The problem is … They’re still at least a couple of years away. They’ve got all that talent, but no real structure or formation to their game. I was lucky enough to watch the final preseason game between the Oilers and Canucks at Rogers Arena this past Saturday (thanks again to Nicole Van Zanten and the Canucks for Social Media Suite Night!). With both teams dressing their full complement of players (the Oilers have some injury concerns on defence already, so they were playing with some fill-ins), it’s clear that the Oilers forwards are a class behind still. Not that they lack skill. Far from it. It’s that they utterly lack direction and a game plan beyond the old: "score some goals, boys!".
When the Oilers all get on the same page, they will be a force night after night. But they aren’t there yet. Fun to watch, but don’t expect the Oilers forwards to rescue enough games this year to make the playoffs.
The Wild were a bottom-five team in goals-for last season.

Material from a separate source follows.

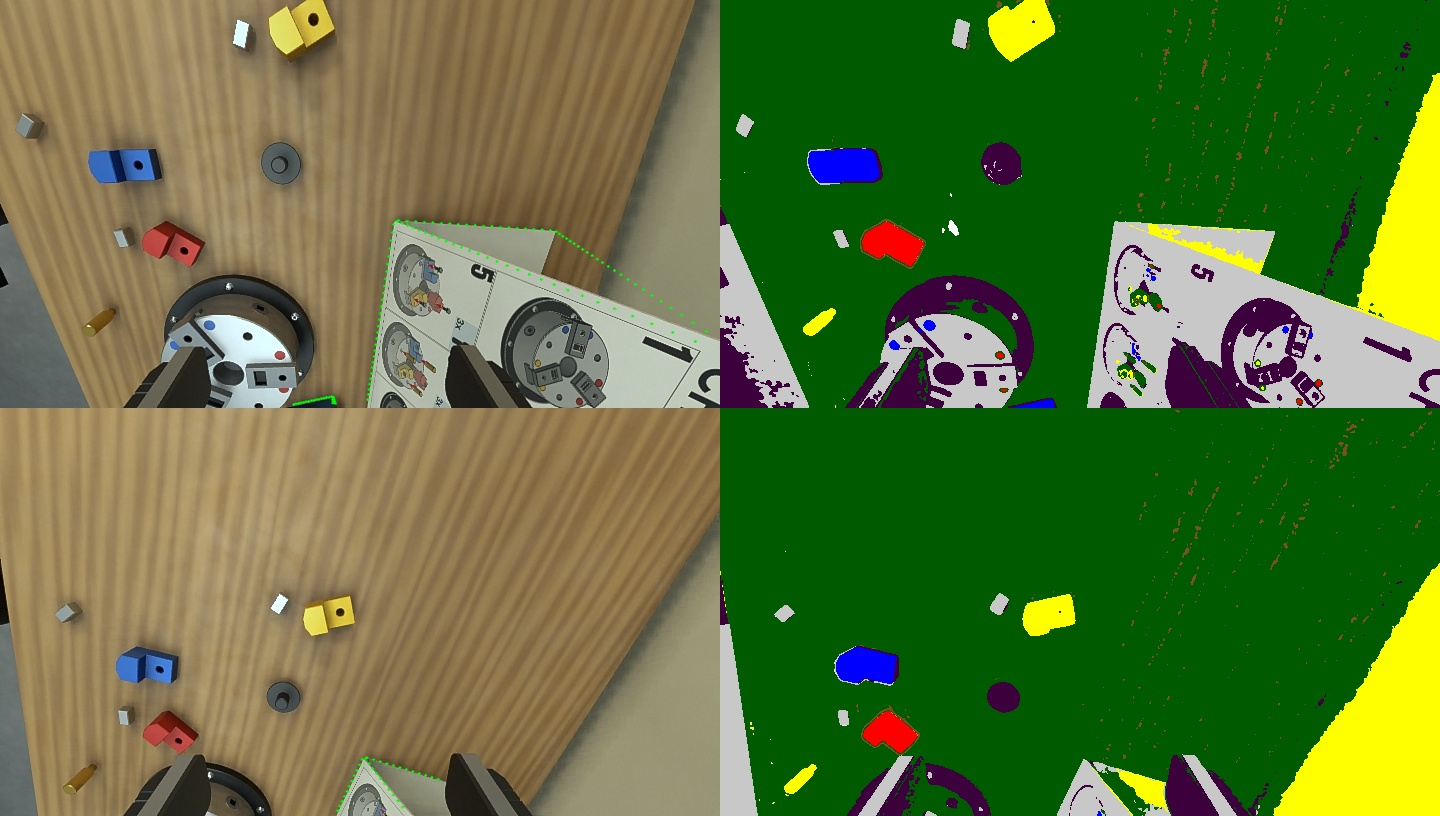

Their supposed solution to that problem was to trade away their second- and third-leading scorers and to walk away from their other third-leading scorer. Sounds like a recipe for success!
What the Wild did was acquire Devin Setoguchi and noted sniveler Dany Heatley. I suppose those are good additions, and I like Setoguchi a lot. But without much in the way of secondary scoring, the Wild are gonna be in serious trouble offensively. Assuming their top line is Heatley, Setoguchi and Mikko Koivu, they’ve got no production after that. Good luck, bottom nine Wild forwards. You’re gonna need it.
They led the league in goals-for, power play output and had the league’s highest and the fourth-highest scorer. They also had two players score over 40 goals (the only team in the league to boast that). The Canucks didn’t lose any forwards that generated any irreplaceable offensive output. In fact, they now have a healthy Samuelsson and they acquired Marco Sturm, who is absolutely capable of scoring 20 goals, if he stays healthy.
The problem for the Canucks is that they start the year without Selke-winning Ryan Kesler and without Mason Raymond. While Sturm should be an adequate replacement for Raymond (and who knows when Raymond will be back… December? January? May?), the real question is in Cody Hodgson, who appears to have earned the second line center spot in Kesler’s absence. Hodgson has been really good in pre-season, looking solid, steady and assured on the puck. But that was the pre-season.
Frankly, the success of the Canucks’ start to the season may rest on his shoulders. If Hodgson can translate his pre-season game to the regular season, the Canucks will be poised to get back into the top five in goal scoring again. If it takes Hodgson some time to get adjusted, or if Kesler suffers any setbacks in his return, the Canucks offence will struggle.
The key for the Canucks is weathering the Kesler-less storm. If Hodgson can acquit himself well enough and prove he can play big-league, top-six minutes, then the Canucks will be soaring again on the scoresheet. If I’m a betting man, I’d putting cash on the Canucks putting up a bunch of goals again this year and possibly leading the league for the second straight season.